Diverse role of NMDA receptors for dendritic integration of neural dynamics

Abstract

Neurons, represented as a tree structure of morphology, have various distinguished branches of dendrites. Different types of synaptic receptors distributed over dendrites are responsible for receiving inputs from other neurons. NMDA receptors (NMDARs) are expressed as excitatory units, and play a key physiological role in synaptic function. Although NMDARs are widely expressed in most types of neurons, they play a different role in the cerebellar Purkinje cells (PCs). Utilizing a computational PC model with detailed dendritic morphology, we explored the role of NMDARs at different parts of dendritic branches and regions. We found somatic responses can switch from silent, to simple spikes and complex spikes, depending on specific dendritic branches. Detailed examination of the dendrites regarding their diameters and distance to soma revealed diverse response patterns, yet explain two firing modes, simple and complex spike. Taken together, these results suggest that NMDARs play an important role in controlling excitability sensitivity while taking into account the factor of dendritic properties. Given the complexity of neural morphology varying in cell types, our work suggests that the functional role of NMDARs is not stereotyped but highly interwoven with local properties of neuronal structure.

Fig 1. Diverse somatic responses depending on the dendritic location of NMDARs.

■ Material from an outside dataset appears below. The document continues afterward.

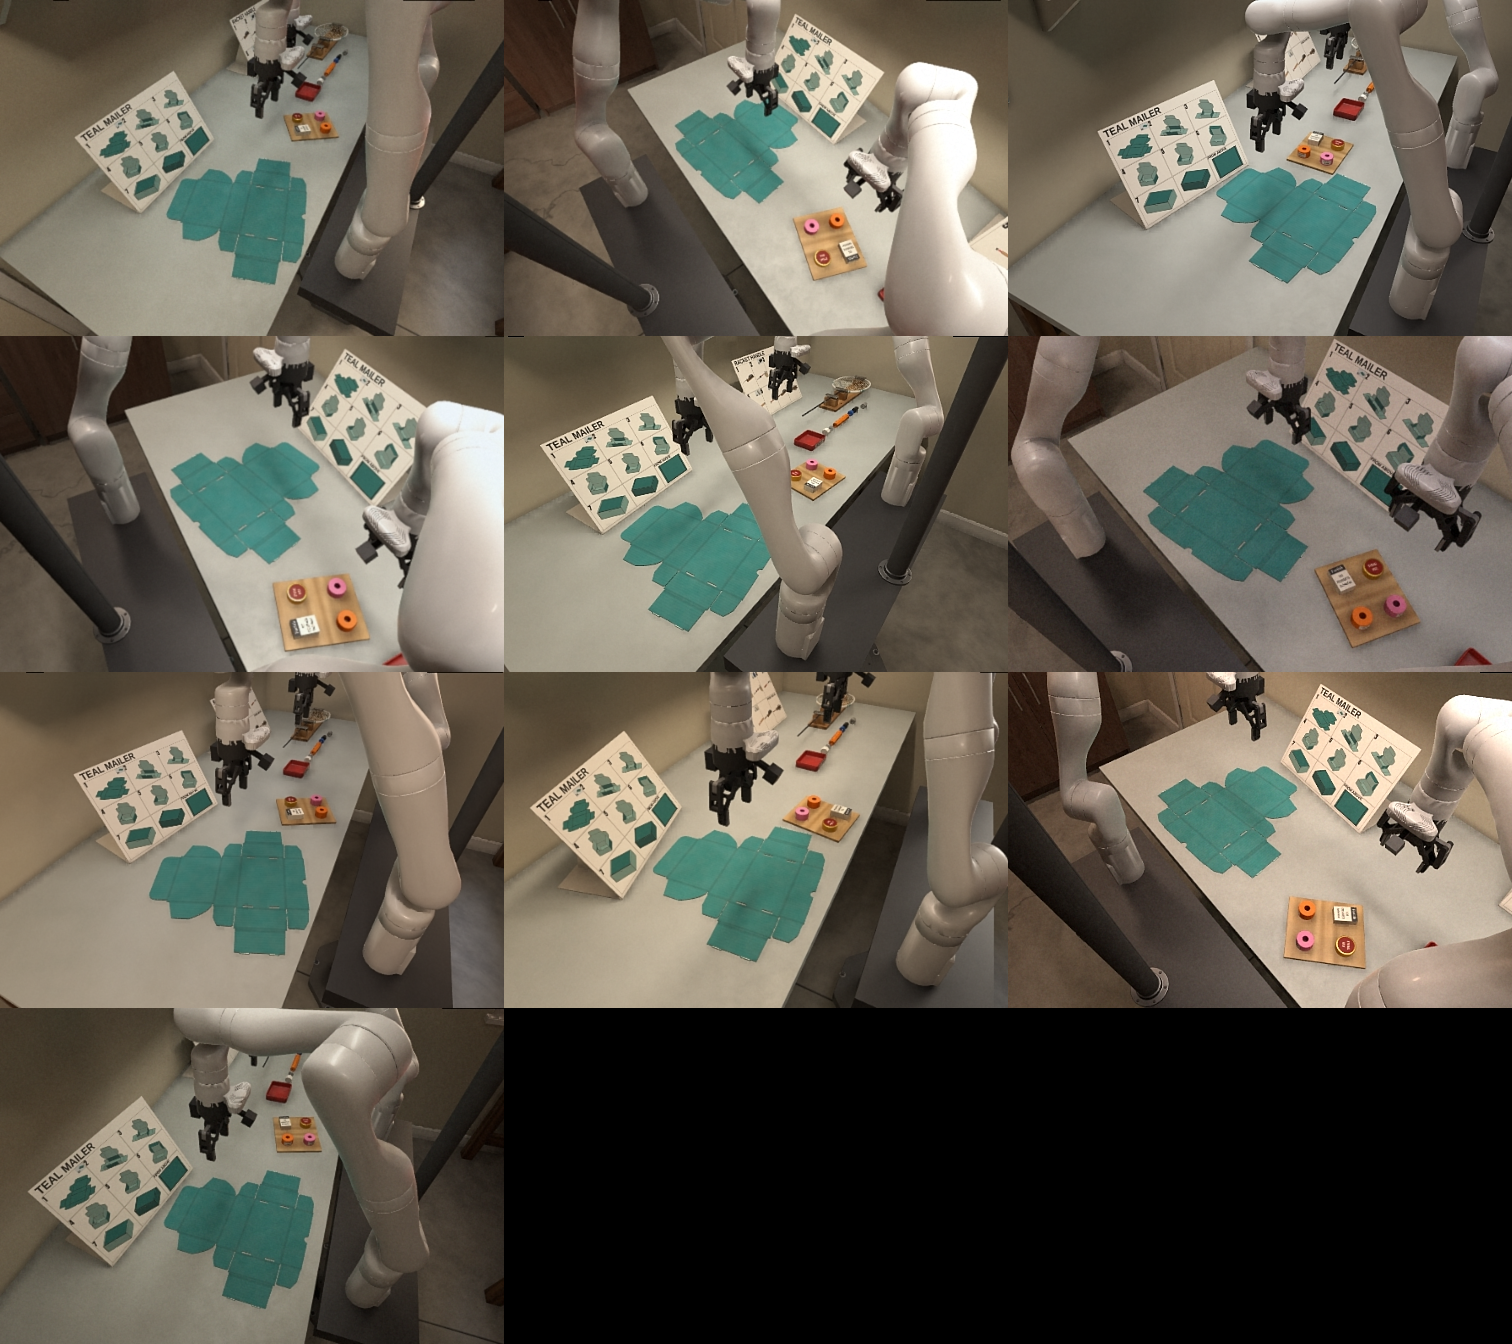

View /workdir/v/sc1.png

(A) Stimulating 10 different sites individually on a PC morphological dendritic field. S1–S10 are typical sites, from spiny to primary dendrites. (B) PC somatic responses triggered by each stimulation site with and without NMDARs. 1000 NMDAR synapses were concentrated around each simulation site. (C) Detailed somatic membrane potential traces at three representative sites. S4: increased simple spikes; S6: decreased simple spikes; S9: change of complex spikes. (D) Somatic response profiles with the increasing number of synapses stimulated.

Fig 2. Dendritic and somatic responses under the randomly distributed NMDARs.

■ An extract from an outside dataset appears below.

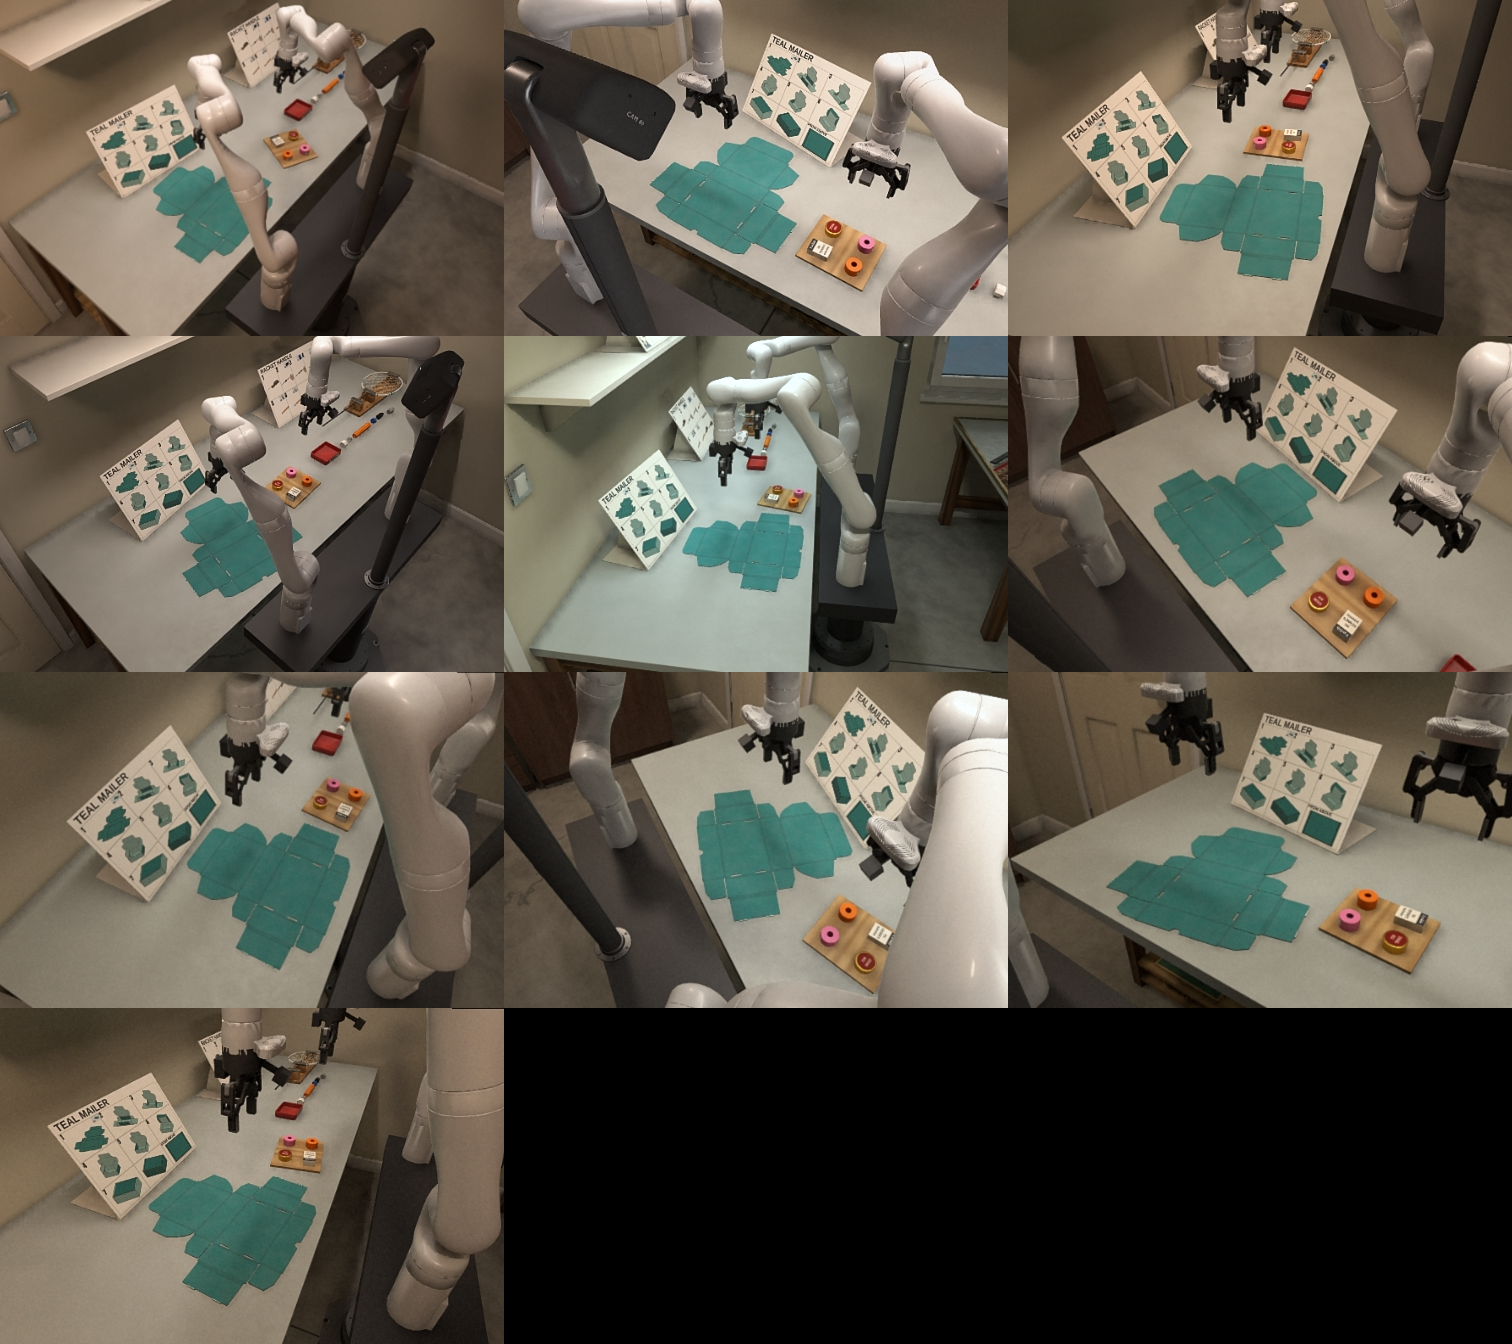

(A) Response recorded at different locations. (Left) four recording sites: R1 (spiny), R2 (distal), R3 (proximal) dendrite, R4 (soma). 1000 synapses (red dots) randomly distributed on the PC. (Middle) Voltage responses recorded at four sites with and without NMDARs. (B) The distribution of peaks of voltage potential triggered in (A) with NMDARs installed. (C) Response profiles at four sites varied with the number of input synapses (50 to 1000) with and without NMDARs. (D) The profiles of EPSP and the phase plots of voltage change by NMDARs.

Fig 3. Regulating response at different parts of dendritic fields by NMDARs.

(A) Regional synaptic distribution and dendrite potential profile. (Left) Synapses (1000 red spots) distributed in four regions (parts A-D) respectively. Insets are triggered voltage traces at each recording site (S1–S3 and Soma). (Right) The corresponding distribution of peaks of voltage potential. (B) Voltage profiles at four sites varied with the number of input synapses. (C) The corresponding phase plots of voltage profiles with 1000 synapses.

Fig 4. PC somatic response profiles induced by low-frequency Poisson inputs at different parts of dendrites.

Simplex spikes are triggered in all parts, while complex spikes are shown in Part A, C, and D.

Fig 5. Somatic responses depending on the dendritic properties of diameter and distance to soma.

(A) (Left) Different dendrites selected in part D that have either similar diameters (blue) or distance to the soma (purple) referring to the dendrite D816. (Right) Illustrating the locations of each dendrite: eight dendrites with different distances to soma; six dendrites with different diameters. (B) PC somatic response decreased with the increasing distance of the dendrites stimulated. (Right) The inset of enlarged membrane potential responses starting at the time of onset stimulation. For illustration, voltages were cut off at 40 mV. (C) Similar to (B), but for the case of varying dendritic diameters.

Fig 6. PC response to combined PF and CF inputs.

(A) PC installed with 500 PF AMPA synapses stimulated at 5 Hz Poisson spikes and a CF with 500 AMPA+NMDA synaptic connects stimulated at 2 Hz. Four recording sites (R1, spiny; R2, smooth; R3, trunk dendrites; Soma). (B) Voltage response of dendrites (R1–R3) and the soma. Spike timings of SS (black) and CS (red) are indicated as ticks. (C) Voltage response profiles zoomed in at a period (gray box in (B)) from all dendrites, sorted by their diameters and distances to the soma (top), and (below) profiles of each of four sites (R1–R3 and soma). (D) Similar to C, but with the changing strength of NMDA at different ratios of NMDA/AMPA while AMPA is fixed.

Fig 7. PC response to combined PF and CF inputs with inhibition input.

(A-C) Similar to Fig 6, but with 200 inhibitory synapses distributed on spiny dendrites at 10 Hz Poisson spike stimulation. (D-F) Similar to (A-C) while inhibitory synapses are distributed on smooth dendrites.